Pakai standar Indonesia, biaya
yang dibutuhkan selama usia hidup sebesar USD
11,22/orang atau IDR 177.238/orang. Jadi,
untuk memenuhi kebutuhan energi seumur hidup, cukup keluar uang tidak lebih
dari 200 ribu.
Pakai standar Malaysia dan
Jepang? Masing-masing sebesar USD
57,25/orang atau IDR 830.104/orang dan
USD 64,98/orang atau sekitar IDR 942.280/orang.
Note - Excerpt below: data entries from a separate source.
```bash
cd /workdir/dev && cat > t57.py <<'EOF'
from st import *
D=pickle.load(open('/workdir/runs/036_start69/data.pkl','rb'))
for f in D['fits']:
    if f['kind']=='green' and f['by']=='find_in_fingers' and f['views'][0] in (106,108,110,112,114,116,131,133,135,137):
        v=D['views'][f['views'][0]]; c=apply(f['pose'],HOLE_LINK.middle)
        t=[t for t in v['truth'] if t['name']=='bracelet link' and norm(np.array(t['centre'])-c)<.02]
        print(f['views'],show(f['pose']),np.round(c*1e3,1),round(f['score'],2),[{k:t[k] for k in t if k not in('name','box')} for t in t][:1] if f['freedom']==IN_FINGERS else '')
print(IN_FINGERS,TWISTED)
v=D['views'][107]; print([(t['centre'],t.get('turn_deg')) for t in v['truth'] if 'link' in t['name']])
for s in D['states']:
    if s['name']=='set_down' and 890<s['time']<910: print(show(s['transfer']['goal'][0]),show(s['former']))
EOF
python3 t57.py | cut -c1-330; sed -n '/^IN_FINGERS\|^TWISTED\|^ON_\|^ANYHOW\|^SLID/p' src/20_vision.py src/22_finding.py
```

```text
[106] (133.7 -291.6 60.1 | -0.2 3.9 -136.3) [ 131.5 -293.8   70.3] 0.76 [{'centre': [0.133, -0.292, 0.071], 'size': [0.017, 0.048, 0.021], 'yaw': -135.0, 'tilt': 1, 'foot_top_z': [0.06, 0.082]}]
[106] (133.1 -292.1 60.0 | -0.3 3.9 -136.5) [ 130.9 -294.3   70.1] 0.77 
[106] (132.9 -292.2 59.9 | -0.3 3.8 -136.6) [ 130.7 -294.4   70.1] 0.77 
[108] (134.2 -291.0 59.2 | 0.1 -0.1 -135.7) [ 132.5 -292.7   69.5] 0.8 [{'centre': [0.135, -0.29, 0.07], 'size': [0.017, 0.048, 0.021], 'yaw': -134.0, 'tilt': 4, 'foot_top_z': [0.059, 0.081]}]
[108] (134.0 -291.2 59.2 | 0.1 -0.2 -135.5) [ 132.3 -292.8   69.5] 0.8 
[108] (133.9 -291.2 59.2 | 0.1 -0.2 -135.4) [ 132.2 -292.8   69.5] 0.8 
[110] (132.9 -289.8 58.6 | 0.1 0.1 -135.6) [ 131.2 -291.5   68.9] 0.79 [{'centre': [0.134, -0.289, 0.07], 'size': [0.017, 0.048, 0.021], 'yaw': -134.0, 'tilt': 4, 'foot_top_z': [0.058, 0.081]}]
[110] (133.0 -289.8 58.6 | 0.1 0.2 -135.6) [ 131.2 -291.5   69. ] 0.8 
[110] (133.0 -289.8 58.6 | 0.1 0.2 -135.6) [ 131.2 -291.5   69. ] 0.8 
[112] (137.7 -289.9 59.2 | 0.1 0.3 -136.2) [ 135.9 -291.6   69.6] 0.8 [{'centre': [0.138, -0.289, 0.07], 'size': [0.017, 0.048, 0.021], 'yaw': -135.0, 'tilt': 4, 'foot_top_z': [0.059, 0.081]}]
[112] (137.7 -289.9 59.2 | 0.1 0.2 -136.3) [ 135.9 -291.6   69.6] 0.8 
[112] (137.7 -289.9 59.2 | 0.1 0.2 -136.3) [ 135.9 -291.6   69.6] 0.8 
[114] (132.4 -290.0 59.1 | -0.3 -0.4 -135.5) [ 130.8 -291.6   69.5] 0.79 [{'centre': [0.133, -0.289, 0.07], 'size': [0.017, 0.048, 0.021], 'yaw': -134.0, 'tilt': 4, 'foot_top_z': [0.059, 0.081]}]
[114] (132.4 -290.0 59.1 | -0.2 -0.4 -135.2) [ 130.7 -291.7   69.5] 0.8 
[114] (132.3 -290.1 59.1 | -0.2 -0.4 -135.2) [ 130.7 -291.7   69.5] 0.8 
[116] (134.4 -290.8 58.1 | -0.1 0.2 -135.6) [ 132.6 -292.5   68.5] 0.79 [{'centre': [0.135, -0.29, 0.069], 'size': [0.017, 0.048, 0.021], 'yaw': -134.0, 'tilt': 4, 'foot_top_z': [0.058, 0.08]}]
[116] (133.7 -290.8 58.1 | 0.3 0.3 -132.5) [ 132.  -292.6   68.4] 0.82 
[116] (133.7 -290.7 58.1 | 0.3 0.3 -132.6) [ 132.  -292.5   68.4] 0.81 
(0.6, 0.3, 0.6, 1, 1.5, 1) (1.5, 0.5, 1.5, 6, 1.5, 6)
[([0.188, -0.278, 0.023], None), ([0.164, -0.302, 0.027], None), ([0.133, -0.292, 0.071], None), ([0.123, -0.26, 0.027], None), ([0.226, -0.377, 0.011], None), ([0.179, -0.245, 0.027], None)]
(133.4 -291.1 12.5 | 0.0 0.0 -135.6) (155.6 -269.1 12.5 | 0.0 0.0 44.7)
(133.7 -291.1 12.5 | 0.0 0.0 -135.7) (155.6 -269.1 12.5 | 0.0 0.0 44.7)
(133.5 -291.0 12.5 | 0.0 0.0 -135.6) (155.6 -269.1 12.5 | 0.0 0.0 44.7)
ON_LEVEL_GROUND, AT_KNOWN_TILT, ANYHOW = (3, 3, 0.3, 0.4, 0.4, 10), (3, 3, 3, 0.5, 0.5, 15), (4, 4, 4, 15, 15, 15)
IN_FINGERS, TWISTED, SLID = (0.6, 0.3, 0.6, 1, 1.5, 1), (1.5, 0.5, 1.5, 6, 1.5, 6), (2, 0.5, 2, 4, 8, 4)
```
Jadi, dengan standar tinggi
sekalipun, tiap orang mesti keluar uang kurang dari 1 jt. Seumur hidup.
Okay.
Jadi, ya. Jelas sekali bahwa bahan
bakar nuklir adalah yang konsumsi SDA energinya paling sedikit dan biaya yang perlu
dikeluarkan orang-orang paling rendah. Dari nilai densitas energinya yang luar
biasa tinggi saja sudah ketahuan, kok. Sekalipun harga uranium per satuan massa
lebih mahal daripada energi fosil, tapi itu jadi tidak relevan mengingat
tingginya densitas energi uranium.
Berdasarkan hitung-hitungan di
atas, untuk menjaga keberlanjutan penggunaan SDA energi, energi nuklir adalah
opsi yang jauh lebih baik daripada energi fosil. Konsumsi SDA energinya sangat
sedikit, sehingga konservasi bahan bakarnya lebih berkelanjutan. Biaya yang
perlu dikeluarkan orang-orang untuk mendapatkan energi pun luar biasa rendha. Dan
tentu saja, limbah yang dihasilkan serta dampak lingkungannya adalah yang
paling kecil.
Menjaga keberlanjutan energi
merupakan tanggungjawab kita untuk generasi masa depan. Kalau terus mengonsumsi
energi fosil dengan laju seperti sekarang, maka kita akan segera kehabisan
bahan bakar dengan biaya yang tinggi. Mensubstitusikan energi fosil dengan
energi nuklir akan menjaga keberlanjutan energi dengan sangat baik (bisa
bertahan hingga jutaan tahun ke depan) dan biaya yang mesti dikeluarkan sangat
murah.
Maka, wajar jika dikatakan bahwa
memanfaatkan energi nuklir secara masif untuk menggantikan energi fosil adalah
bentuk pertanggungjawaban kita terkait SDA energi pada generasi masa depan. Sehingga,
mereka masih bisa memanfaatkan SDA energi yang kita nikmati saat ini, walau
mungkin bukan lagi untuk dibakar demi membangkitkan energi.